The play can seem little depressing in its subject matter at times as it lingers on thoughts of death and the pointlessness of life, but it is cut through with some sharp wit that often diffuses dark philosophising with a big laugh. Diego Pitarch's set cleverly gets around the problem of having two rooms on such a tiny stage by making the whole stage into the living room and putting the bedroom with cutaway walls right in the middle of it, which works really well. Sound designer Paul Gregory links the scenes with just a simple loud, pounding bass thump, which is very effective but causes some buzzing vibrations somewhere in the room.

Oliver Cotton gives a wonderfully-relaxed and natural performance as Gabriel, with a strong supporting performance from Caitlin Mottram as Alma. Ian Barritt plays Conrad as bitter and rather cold towards Gabriel, because of Gabriel's jibes about infidelity and perhaps because he is angry with him for dying and leaving him. Patrick Knowles is wonderfully pathetic as Ryan, whom he plays as a completely useless young boy whose feeble schemes for bettering himself are just appeals for a father figure, or just for some affection. Marty Cruickshank as Kassie is suitably dizzy if a little vague.
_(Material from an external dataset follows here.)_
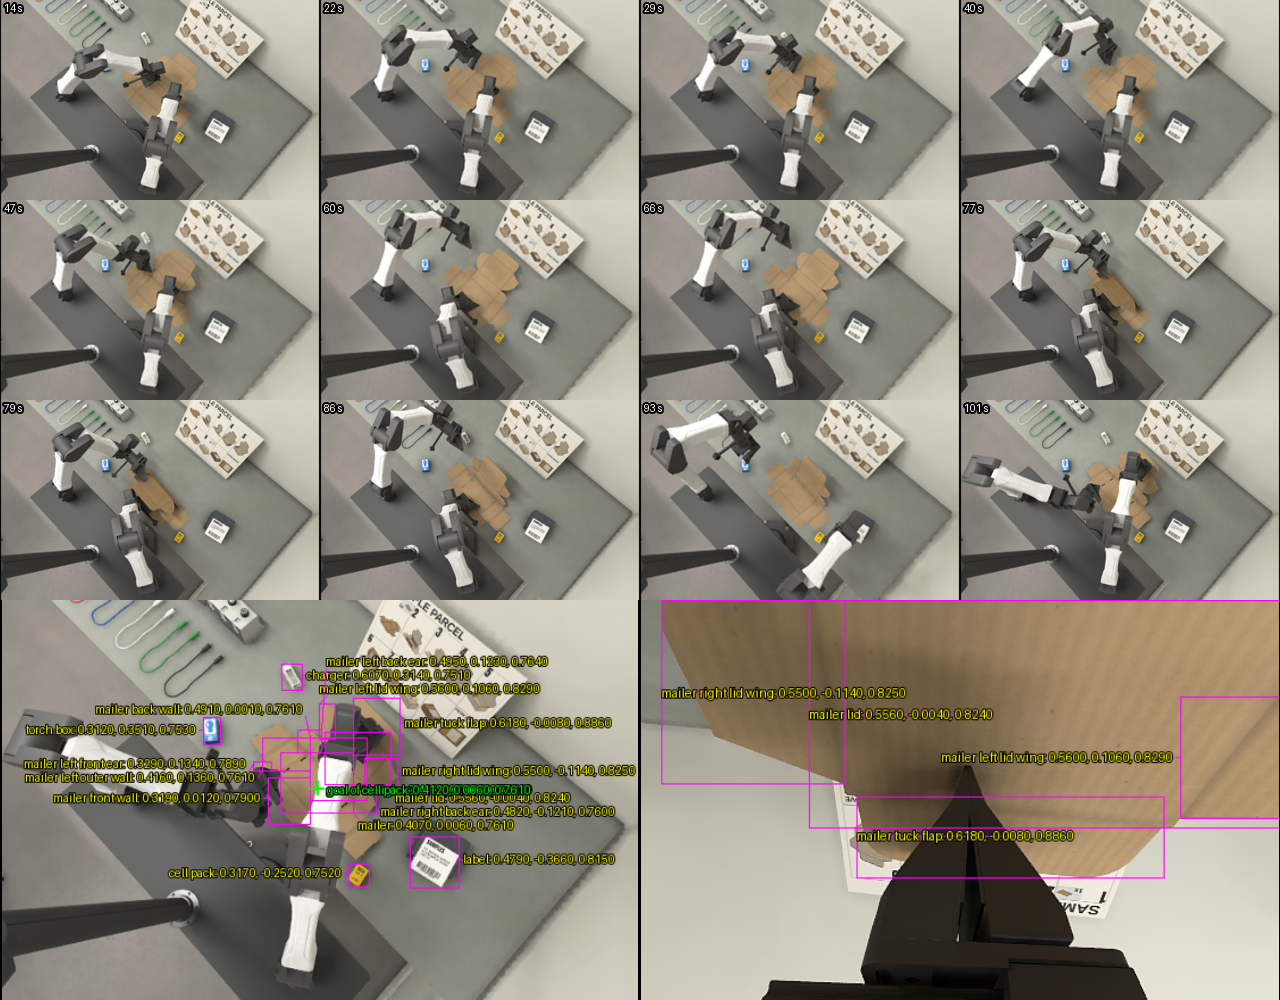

This certainly isn't a happy or uplifting piece of theatre, nor is the plot action-packed, but McGuinness has skilfully crafted his script to inject plenty of really funny humour and some profound philosophising into the natural flow of the story to keep an audience interested in the characters. The Library has created another very strong production of a relatively recent play from a leading playwright that is well-worth seeing.